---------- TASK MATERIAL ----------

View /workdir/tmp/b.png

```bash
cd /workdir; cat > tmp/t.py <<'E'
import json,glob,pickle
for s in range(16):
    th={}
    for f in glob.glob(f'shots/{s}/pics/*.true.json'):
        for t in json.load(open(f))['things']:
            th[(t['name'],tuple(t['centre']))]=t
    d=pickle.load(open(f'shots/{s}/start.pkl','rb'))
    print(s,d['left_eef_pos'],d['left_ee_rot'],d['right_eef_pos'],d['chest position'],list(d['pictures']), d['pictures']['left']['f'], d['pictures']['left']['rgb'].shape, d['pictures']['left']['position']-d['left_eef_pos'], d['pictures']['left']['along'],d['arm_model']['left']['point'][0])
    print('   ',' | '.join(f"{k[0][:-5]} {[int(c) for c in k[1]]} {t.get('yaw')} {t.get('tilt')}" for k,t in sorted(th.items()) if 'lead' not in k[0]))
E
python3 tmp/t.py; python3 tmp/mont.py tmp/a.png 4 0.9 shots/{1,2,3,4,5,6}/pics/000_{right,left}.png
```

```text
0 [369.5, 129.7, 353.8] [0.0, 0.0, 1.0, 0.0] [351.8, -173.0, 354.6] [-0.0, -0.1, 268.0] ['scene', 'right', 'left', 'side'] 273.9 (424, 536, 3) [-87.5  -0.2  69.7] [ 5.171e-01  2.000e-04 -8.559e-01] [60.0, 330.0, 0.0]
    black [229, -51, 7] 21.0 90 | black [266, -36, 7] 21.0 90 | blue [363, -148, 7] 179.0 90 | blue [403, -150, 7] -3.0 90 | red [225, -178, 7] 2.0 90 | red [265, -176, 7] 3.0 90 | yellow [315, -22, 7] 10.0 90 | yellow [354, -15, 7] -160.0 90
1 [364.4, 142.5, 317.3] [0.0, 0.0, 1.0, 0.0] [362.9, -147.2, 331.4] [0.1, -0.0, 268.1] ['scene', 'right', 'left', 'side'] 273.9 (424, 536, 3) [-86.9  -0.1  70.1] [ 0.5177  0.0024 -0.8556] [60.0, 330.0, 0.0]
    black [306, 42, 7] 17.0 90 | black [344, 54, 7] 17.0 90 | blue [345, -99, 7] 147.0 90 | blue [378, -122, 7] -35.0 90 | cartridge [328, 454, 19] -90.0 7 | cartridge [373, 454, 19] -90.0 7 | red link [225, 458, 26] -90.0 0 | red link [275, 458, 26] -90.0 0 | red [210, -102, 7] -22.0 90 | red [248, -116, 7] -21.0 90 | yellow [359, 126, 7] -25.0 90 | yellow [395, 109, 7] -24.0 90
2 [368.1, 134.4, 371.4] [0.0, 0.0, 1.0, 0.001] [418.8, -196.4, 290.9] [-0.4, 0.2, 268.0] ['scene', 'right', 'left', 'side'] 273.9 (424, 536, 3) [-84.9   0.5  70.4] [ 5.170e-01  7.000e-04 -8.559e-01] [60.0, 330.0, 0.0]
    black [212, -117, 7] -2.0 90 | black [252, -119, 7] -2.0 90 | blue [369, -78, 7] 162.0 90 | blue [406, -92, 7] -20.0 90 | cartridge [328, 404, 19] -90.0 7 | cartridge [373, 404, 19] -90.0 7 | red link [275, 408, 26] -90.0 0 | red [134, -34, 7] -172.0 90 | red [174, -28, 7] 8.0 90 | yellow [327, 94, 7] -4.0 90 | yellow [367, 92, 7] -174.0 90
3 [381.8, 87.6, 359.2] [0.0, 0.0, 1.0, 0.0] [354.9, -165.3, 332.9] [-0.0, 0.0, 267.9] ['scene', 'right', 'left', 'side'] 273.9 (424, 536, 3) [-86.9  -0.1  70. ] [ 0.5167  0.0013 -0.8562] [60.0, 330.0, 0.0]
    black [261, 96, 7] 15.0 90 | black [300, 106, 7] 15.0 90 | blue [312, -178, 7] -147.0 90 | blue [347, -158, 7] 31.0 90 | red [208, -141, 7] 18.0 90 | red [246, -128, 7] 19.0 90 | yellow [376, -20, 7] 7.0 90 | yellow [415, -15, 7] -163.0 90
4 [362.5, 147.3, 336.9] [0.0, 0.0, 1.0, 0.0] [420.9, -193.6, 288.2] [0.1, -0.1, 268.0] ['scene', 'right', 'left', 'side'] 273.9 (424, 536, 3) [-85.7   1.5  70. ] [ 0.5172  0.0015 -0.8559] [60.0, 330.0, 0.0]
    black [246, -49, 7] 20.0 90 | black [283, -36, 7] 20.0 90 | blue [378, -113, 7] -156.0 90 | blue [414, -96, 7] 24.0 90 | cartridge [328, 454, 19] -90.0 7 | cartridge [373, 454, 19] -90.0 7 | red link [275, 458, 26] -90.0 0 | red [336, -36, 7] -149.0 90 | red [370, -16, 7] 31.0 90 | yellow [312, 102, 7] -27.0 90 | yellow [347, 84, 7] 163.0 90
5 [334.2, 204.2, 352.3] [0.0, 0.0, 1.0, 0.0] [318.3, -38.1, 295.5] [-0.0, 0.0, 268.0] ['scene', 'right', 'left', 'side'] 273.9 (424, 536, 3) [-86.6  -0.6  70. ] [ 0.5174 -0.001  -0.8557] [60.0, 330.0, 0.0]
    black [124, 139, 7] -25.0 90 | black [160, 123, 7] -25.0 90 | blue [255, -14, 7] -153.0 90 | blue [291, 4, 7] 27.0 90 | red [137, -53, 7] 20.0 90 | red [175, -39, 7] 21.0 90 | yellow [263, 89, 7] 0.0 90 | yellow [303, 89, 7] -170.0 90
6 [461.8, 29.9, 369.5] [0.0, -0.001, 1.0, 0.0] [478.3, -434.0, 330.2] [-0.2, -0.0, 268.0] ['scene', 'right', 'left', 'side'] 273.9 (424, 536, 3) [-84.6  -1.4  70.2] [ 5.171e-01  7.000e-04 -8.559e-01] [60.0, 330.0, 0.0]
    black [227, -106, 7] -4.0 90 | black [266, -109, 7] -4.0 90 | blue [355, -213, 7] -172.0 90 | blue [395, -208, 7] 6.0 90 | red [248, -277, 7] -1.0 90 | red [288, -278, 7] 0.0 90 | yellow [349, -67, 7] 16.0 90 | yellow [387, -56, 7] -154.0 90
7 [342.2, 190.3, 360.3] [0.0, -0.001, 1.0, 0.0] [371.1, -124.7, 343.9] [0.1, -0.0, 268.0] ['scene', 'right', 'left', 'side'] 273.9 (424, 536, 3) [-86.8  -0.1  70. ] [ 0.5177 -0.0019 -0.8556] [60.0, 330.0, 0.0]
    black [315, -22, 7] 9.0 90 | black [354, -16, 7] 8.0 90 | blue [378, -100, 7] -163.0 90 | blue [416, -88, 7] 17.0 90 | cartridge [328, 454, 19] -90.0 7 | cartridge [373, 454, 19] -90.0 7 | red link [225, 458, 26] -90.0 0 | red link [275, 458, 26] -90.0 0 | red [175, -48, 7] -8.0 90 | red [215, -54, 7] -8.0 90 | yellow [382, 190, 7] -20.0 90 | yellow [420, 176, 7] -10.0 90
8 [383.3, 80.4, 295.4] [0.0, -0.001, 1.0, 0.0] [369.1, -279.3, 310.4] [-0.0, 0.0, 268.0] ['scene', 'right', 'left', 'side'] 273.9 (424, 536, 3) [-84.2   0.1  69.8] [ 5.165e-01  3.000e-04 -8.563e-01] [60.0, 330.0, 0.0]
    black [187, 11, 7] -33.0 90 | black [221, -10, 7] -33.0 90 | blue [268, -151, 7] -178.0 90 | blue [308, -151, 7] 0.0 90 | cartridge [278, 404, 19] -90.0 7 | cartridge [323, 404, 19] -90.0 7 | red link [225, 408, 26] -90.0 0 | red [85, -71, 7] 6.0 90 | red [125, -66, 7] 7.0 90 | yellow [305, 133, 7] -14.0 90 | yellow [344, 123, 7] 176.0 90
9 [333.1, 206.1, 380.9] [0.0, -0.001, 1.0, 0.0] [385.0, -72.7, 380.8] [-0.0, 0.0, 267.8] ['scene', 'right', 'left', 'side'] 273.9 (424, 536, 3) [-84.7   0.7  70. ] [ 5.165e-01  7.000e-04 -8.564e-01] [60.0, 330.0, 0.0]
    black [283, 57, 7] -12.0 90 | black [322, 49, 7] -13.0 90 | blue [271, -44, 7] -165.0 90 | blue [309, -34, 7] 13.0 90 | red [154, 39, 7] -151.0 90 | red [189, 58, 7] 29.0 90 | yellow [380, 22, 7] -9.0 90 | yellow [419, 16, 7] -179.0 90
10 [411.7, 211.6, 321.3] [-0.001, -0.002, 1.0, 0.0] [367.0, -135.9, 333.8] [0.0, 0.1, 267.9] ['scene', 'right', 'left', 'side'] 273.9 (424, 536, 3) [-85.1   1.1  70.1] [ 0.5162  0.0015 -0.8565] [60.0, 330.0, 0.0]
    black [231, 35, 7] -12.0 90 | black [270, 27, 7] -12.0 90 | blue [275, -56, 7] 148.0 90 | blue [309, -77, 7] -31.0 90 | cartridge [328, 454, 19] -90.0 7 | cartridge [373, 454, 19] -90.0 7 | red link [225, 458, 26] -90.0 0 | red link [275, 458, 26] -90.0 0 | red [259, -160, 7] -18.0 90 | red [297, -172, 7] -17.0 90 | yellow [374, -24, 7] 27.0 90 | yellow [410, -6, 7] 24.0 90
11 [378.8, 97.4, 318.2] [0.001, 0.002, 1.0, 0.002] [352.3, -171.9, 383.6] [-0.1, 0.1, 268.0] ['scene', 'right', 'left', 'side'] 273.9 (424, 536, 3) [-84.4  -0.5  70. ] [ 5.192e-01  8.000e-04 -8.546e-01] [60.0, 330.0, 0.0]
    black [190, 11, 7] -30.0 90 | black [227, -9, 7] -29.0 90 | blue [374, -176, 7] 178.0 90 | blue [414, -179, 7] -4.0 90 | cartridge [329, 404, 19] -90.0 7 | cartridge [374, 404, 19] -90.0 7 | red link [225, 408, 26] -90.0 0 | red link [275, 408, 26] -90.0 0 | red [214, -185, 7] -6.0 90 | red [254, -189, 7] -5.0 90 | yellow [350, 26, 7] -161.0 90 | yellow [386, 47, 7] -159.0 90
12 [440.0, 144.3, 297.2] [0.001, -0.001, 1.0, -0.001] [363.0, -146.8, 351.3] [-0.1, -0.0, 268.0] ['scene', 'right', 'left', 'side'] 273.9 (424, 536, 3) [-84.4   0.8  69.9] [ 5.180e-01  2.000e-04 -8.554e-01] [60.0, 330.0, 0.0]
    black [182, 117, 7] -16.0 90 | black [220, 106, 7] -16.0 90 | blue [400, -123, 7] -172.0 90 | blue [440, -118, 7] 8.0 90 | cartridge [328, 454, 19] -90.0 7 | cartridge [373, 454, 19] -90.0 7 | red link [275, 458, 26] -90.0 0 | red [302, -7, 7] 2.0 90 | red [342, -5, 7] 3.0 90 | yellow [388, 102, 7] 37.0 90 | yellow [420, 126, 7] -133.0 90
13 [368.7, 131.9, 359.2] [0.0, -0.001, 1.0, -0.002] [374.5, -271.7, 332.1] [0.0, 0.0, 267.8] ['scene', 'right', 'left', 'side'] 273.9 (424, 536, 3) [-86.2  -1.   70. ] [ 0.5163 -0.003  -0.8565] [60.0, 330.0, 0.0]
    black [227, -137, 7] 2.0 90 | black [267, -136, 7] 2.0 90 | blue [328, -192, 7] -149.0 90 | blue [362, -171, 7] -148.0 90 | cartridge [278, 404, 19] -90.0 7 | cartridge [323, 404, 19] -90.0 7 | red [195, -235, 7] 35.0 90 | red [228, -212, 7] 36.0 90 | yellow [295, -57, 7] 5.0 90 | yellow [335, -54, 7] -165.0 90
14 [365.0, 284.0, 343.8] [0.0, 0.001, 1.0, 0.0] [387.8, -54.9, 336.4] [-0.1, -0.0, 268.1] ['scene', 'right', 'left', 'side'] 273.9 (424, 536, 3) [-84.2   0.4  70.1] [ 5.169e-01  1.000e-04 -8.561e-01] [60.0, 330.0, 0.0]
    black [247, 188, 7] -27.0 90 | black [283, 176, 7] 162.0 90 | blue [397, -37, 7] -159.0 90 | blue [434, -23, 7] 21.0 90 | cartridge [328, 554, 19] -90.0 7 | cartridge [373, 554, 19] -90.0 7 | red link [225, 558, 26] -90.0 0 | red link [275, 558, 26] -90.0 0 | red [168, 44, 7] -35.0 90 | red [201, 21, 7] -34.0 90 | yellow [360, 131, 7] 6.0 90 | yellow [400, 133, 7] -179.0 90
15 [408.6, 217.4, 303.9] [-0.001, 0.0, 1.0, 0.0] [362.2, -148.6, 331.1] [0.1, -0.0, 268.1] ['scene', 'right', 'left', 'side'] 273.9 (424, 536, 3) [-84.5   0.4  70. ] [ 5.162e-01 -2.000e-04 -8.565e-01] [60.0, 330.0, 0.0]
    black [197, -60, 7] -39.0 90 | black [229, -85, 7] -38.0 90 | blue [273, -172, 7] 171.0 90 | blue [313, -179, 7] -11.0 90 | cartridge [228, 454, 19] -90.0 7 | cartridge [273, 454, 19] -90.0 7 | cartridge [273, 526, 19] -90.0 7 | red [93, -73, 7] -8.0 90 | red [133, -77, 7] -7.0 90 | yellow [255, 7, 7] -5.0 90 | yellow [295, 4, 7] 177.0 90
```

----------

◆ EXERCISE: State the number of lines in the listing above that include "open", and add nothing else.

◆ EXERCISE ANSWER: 2